The pricing model for most phone sex services is for you, the client, to pay by the minute. There is usually a minimum of 10-minutes sometimes 5-minutes. At Cheap Phone Sex, I offer phone sex sessions at a rate of 80¢ per minute. The minimum is 15-minutes. That doesn’t mean that you must stay on the phone for the full 15-minutes (although you will want to do that). It means that whether you stay on the phone for 1 min or 3 or 10 or the full 15 minutes, the price of the phone sex call is $12.

Most guys never know how long a phone sex session will take. It varies. However, some phone sex clients tend to have a general idea of how long they would like to talk or more importantly how much they want to spend. I make it easier by asking if you want to do the minimum $12, “play it by ear” or have a set amount of time/dollars you want to spend. I find that if my client knows ahead of time how much is being charged to his card that sets his mind at ease and makes the call more pleasurable.
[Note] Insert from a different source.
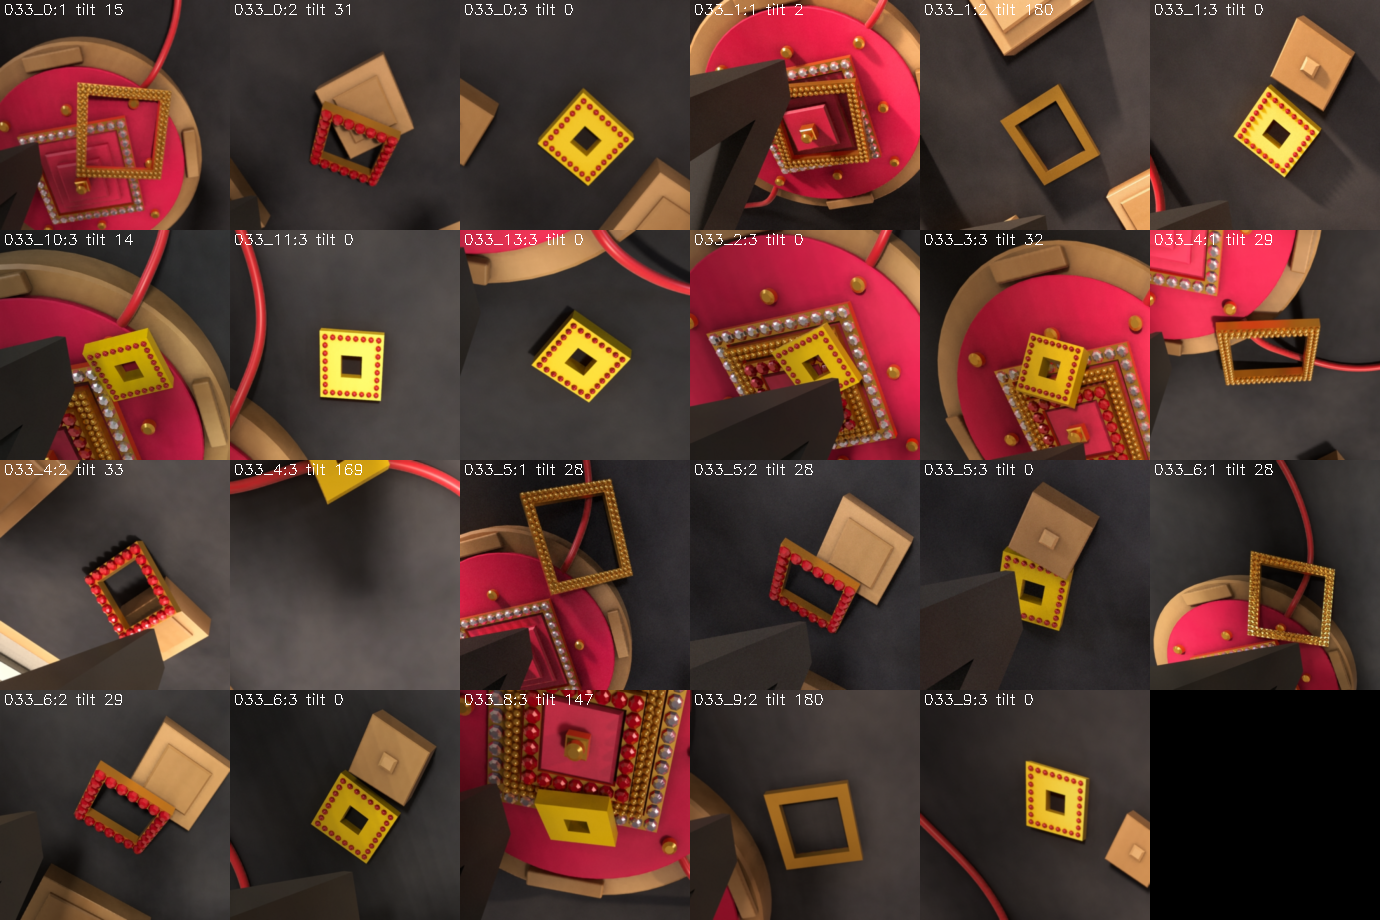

When I ask very matter-of-factly if you want to do the minimum, some of you are so cute. A few of you sound a little embarrassed. Don’t be! It doesn’t hurt my feelings if you want to chat for 15-minutes. I am profoundly humbled by the fact that you choose to use my phone sex service in the first place. Plus whether you purchase the minimum or a half hour or a package of calls, everyone gets the same treatment – my general bitchiness. Not kidding. I am sarcastic to a fault. While I do all types of calls (except submission) my specialty is of course domination calls because it fits my personality – bitchy.

So, whether it’s me and my girls or another phone sex service, if you get a live dispatcher (not always possible with automated systems), do not be afraid to ask for the minimum and have her run your card for only ‘the minimum’ or whatever price point you want. Nice tip, huh?
Couple of housekeeping items: First, to reach me, Cheryl, call 1-888-669-6389. You must be 23+ and I only accept credit/debit/gift cards. The phone sex session is $12 for 15-minutes. If you are a regular caller, you may purchase a package of phone sex calls at a discount. Never call to ask questions. If you have a question, ask here. Follow this link to chat with my girls. Unless you are a sub. Subs need to be trained FIRST.